Go West Young Man!

32 Days and 5,536 Miles On My Vintage Motorcycle

Getting up second means getting up last when there are only two of you. Justin was busy packing when I dug my bare feet into the chilly moon dust we had pitched our tent on. Riding half way into Sequoia had been painfully difficult the night before, as the frigid mountain air ate away at our exposed skin. Circumstances are a strange thing. I thought of the absurdity of dehydrating to death in a desert, basking in the glow of some southern Arizona city. The morning after we nearly froze trying to enter Sequoia was so tepid we easily forgot how dangerous the Sierra could be under the right (or wrong) circumstances. I was quickly reminded though, when a brown bear lumbering through the heavy woods locked eyes with me for a moment.

In Sequoia Park proper we had the park nearly to ourselves. This late in the season, especially on bikes, there is no want for easy parking or lines of cars to navigate around. Off the bike and on unsteady legs we climbed over the railing surrounding the General Sherman. Justin and I snapped a quick picture of ourselves at the base of the largest tree on the planet.

We met this guy on a BSA thumper. He wasn't too chatty; BSA owners are prissy, just like their bikes. Helmet laws be damned, you have to take advantage of clean air in California when you get the chance. We risked busting our domes and let the pure Sierra air blow through our wigs.





So the Kern County kid finally comes home. I was born in Bakersfield, son of an oil field laborer, who himself was the son of an oil field laborer. But I haven't lived here in over twenty years and the air of mystery that hangs over the southern tip of the San Joaquin Valley is almost as thick as the smog. Both my mom and my dad spent the entirety of their youth crusing Chester and Union, hanging out at the Valley Plaza Mall, sun tanning next to swimming pools tucked away in the suburban sprawl and, at the same age I am now, raising two babies.

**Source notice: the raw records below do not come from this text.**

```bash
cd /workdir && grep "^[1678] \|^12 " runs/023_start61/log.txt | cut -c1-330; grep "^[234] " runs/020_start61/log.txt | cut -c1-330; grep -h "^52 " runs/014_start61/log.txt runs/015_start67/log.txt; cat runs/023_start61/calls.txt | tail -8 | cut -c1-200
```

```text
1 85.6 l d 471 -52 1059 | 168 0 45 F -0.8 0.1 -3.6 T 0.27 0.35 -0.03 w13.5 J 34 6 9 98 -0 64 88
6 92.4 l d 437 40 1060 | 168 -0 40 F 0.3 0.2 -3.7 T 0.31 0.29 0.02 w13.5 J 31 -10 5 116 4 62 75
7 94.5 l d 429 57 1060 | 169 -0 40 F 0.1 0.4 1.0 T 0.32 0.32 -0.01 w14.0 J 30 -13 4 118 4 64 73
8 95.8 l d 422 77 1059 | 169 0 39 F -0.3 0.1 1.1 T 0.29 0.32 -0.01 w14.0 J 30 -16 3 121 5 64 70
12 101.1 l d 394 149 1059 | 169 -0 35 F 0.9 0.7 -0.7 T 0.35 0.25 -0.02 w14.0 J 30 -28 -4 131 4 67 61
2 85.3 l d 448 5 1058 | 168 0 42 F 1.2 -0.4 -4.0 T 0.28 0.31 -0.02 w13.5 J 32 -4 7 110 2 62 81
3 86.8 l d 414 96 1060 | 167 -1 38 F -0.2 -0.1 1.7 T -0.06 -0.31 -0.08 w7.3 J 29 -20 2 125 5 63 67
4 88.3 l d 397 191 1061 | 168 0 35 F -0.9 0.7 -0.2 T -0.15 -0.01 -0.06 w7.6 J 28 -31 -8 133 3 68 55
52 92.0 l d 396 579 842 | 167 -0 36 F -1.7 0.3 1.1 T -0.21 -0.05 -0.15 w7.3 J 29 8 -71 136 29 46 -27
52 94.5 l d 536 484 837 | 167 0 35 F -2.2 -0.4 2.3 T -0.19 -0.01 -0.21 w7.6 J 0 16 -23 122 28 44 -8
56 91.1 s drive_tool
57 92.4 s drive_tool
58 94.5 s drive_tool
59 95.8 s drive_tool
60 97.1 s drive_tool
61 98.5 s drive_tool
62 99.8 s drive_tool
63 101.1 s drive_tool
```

The mystery of course is what kind of life I would have had here. For the sake of my sanity I assume my mother's sudden and perplexing move east almost twenty years ago kept me out of the oil fields, and from a shared fate with so many young men who weren't lucky enough to walk away safely from those oil rigs, my father included.

My grandfather still lives here though. The man lived harder and faster than anyone and now over the tip of eighty years old he's the only Ware left besides me and my brother. He's a master welder, self taught mechanic and all around old-school dude. His welcome was warm, and for Justin, brief. Within twenty minutes he was back out into the night to have his own unshared journey south. No need for goodbyes with Justin, they're never permanent.

I spent two days wrenching on my poor old Honda and visiting with family. I paid my respects to the ones that couldn't be there and then, as my grandpa later said, "left outta here like a cannonball".